# Numpy linalg.eigvalsh: A Guide to Eigenvalue Computation

The Numpy library provides a function `linalg.eigvalsh` that calculates the eigenvalues of a complex Hermitian or real symmetric matrix. This function is efficient and robust, making it a valuable tool for linear algebraic computations. In this article, we will explore the functionality of `linalg.eigvalsh` and how it can be used to obtain the eigenvalues of a matrix.

Also read: Numpy linalg.cond() – Compute the condition number of a matrix

## What is a Hermitian matrix?

A Hermitian matrix is a square matrix with complex numbers as its elements, characterized by the property that its conjugate transpose is equal to the original matrix. In other words, if you take the transpose of a Hermitian matrix and also take the complex conjugate of each element, you will get the same matrix as the original.

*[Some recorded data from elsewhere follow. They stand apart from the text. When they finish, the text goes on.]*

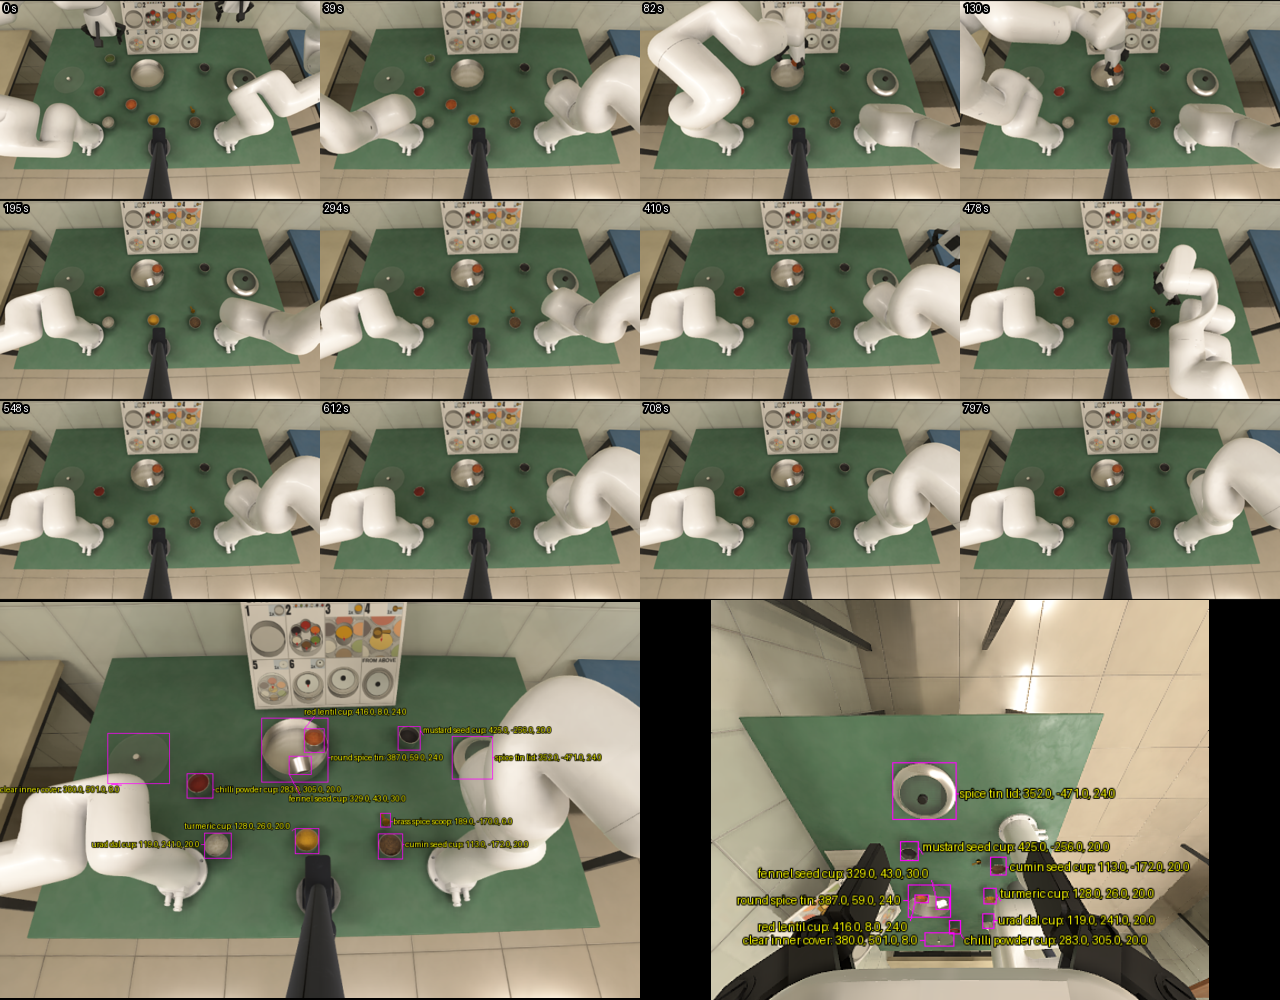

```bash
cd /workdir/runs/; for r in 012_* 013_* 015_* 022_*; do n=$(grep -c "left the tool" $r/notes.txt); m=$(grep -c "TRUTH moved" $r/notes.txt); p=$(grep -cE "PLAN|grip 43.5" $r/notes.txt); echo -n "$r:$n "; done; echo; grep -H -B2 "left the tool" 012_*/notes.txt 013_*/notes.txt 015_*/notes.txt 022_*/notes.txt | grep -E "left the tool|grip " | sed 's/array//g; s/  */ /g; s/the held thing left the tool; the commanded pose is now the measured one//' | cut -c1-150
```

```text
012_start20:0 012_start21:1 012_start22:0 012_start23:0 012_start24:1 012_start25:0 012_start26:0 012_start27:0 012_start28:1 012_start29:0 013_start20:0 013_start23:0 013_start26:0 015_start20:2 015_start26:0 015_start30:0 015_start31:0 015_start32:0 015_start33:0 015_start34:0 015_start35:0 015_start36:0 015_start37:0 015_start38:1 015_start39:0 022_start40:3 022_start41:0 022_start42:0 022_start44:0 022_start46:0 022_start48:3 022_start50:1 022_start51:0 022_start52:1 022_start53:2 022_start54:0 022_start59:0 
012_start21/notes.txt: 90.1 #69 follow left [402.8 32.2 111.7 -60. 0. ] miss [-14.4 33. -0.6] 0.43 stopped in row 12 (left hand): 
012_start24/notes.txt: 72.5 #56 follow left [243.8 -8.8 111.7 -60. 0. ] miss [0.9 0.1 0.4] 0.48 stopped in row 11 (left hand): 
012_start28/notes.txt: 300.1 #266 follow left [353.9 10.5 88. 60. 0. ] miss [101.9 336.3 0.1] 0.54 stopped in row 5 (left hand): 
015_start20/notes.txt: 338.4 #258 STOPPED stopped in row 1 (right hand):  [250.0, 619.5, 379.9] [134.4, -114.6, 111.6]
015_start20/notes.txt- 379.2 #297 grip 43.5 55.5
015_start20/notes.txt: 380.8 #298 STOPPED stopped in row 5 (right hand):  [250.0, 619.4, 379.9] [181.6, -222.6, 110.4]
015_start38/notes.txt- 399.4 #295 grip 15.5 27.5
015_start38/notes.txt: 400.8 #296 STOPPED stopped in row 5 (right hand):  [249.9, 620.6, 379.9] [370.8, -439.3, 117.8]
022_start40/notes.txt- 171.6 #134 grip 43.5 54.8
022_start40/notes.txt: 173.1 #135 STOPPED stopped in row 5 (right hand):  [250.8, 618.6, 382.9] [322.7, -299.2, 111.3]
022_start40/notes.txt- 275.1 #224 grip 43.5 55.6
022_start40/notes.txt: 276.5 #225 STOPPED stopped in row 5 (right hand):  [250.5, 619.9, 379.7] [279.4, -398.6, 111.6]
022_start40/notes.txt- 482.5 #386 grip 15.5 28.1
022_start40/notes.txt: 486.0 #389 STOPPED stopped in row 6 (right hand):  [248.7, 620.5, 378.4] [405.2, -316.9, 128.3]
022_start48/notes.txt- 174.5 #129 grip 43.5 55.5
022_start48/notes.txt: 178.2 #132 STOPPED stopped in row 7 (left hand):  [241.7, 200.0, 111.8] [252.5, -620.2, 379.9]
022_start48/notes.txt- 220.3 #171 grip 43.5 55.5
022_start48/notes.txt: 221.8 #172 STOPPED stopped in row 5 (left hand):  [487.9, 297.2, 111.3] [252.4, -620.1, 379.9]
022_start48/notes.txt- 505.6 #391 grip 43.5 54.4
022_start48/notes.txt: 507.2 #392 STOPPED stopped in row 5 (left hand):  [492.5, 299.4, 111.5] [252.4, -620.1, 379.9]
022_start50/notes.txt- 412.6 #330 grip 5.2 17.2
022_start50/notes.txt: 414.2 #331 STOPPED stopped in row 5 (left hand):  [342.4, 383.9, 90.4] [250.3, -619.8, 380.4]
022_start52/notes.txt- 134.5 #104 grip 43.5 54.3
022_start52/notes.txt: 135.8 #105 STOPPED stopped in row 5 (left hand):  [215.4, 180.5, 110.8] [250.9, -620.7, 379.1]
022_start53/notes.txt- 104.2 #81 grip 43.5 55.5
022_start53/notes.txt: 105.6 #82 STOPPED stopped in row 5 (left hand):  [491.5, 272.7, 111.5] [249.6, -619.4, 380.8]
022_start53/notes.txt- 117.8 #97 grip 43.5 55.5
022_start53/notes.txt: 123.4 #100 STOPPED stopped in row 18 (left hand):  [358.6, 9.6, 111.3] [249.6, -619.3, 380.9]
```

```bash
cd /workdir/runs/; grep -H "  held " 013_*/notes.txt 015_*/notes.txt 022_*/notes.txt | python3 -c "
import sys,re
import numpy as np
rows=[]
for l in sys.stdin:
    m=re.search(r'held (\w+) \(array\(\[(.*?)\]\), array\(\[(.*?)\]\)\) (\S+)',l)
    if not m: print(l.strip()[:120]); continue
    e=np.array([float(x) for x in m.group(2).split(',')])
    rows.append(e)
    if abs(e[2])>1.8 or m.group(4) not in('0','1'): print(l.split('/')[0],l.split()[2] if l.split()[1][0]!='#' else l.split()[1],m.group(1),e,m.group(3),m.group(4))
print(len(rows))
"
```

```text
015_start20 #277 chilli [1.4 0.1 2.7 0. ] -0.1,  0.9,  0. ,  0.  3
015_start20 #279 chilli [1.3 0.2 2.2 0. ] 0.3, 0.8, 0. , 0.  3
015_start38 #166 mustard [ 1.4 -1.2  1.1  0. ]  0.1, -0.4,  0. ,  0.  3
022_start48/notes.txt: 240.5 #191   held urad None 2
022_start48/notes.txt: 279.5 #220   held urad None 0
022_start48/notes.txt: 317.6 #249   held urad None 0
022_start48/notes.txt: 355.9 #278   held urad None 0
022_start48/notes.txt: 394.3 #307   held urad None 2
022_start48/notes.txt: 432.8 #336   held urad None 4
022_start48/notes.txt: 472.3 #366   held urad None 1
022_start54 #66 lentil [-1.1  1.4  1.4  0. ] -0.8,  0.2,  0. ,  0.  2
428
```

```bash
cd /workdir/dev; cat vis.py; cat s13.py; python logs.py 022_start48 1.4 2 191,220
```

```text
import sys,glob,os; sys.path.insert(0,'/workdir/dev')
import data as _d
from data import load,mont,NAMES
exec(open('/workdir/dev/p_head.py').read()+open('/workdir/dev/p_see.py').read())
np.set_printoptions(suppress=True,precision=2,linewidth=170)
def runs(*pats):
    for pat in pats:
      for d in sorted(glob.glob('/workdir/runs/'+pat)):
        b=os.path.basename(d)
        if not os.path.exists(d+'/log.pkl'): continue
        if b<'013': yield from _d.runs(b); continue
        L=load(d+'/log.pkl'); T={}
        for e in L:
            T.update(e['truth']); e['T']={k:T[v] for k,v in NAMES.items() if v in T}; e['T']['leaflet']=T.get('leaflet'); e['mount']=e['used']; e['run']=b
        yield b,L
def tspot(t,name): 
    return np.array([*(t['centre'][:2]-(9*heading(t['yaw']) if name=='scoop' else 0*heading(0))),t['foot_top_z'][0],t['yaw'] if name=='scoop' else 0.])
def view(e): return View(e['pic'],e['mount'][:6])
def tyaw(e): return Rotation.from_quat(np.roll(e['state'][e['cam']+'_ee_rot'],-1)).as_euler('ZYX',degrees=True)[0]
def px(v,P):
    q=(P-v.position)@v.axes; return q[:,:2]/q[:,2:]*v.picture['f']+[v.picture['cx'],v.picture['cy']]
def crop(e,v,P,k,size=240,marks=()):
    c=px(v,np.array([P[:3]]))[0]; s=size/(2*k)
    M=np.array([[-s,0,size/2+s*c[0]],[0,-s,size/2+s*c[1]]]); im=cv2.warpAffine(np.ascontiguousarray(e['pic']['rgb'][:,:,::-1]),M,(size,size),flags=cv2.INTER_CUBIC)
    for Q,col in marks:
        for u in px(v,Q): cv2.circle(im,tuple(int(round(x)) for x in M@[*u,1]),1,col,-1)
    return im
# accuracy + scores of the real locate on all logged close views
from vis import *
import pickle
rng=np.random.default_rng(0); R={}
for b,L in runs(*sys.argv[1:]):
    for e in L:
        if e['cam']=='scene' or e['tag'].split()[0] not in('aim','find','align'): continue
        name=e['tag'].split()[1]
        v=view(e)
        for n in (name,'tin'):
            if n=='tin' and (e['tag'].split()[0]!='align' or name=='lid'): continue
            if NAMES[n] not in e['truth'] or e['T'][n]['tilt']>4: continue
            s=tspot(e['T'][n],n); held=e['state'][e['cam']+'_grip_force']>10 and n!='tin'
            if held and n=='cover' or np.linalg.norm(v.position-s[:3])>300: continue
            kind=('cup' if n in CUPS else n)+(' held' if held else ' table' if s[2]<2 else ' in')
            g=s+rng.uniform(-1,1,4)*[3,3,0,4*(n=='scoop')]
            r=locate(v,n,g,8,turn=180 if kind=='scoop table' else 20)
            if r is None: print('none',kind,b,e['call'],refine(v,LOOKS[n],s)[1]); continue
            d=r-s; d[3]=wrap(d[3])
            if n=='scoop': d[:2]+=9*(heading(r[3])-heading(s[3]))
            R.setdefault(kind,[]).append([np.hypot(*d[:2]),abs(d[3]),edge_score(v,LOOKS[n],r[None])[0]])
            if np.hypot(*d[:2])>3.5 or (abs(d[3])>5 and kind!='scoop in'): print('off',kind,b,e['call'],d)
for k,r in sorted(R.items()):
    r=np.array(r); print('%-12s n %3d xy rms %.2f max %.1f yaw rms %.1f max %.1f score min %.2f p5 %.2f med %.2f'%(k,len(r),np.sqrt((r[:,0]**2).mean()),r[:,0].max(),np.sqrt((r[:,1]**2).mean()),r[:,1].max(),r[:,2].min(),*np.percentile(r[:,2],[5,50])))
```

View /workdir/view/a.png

This type of matrix is used extensively in various fields of science and engineering, such as quantum mechanics, electrical engineering, and signal processing. In quantum mechanics, Hermitian matrices are used to describe the observables of a quantum system, such as the position, momentum, and energy of a particle. In electrical engineering, Hermitian matrices are used to represent linear time-invariant systems, such as filters and transformers, and to analyze the stability and convergence of algorithms.

In terms of implementation, Hermitian matrices can be efficiently represented and manipulated using various numerical methods, such as eigenvalue decomposition and singular value decomposition. Developers working in these fields should have a solid understanding of Hermitian matrices and their properties, as well as the numerical methods used to handle them.

The numpy.linalg.eigvalsh() function computes the eigenvalues of a complex Hermitian matrix or a real symmetric matrix.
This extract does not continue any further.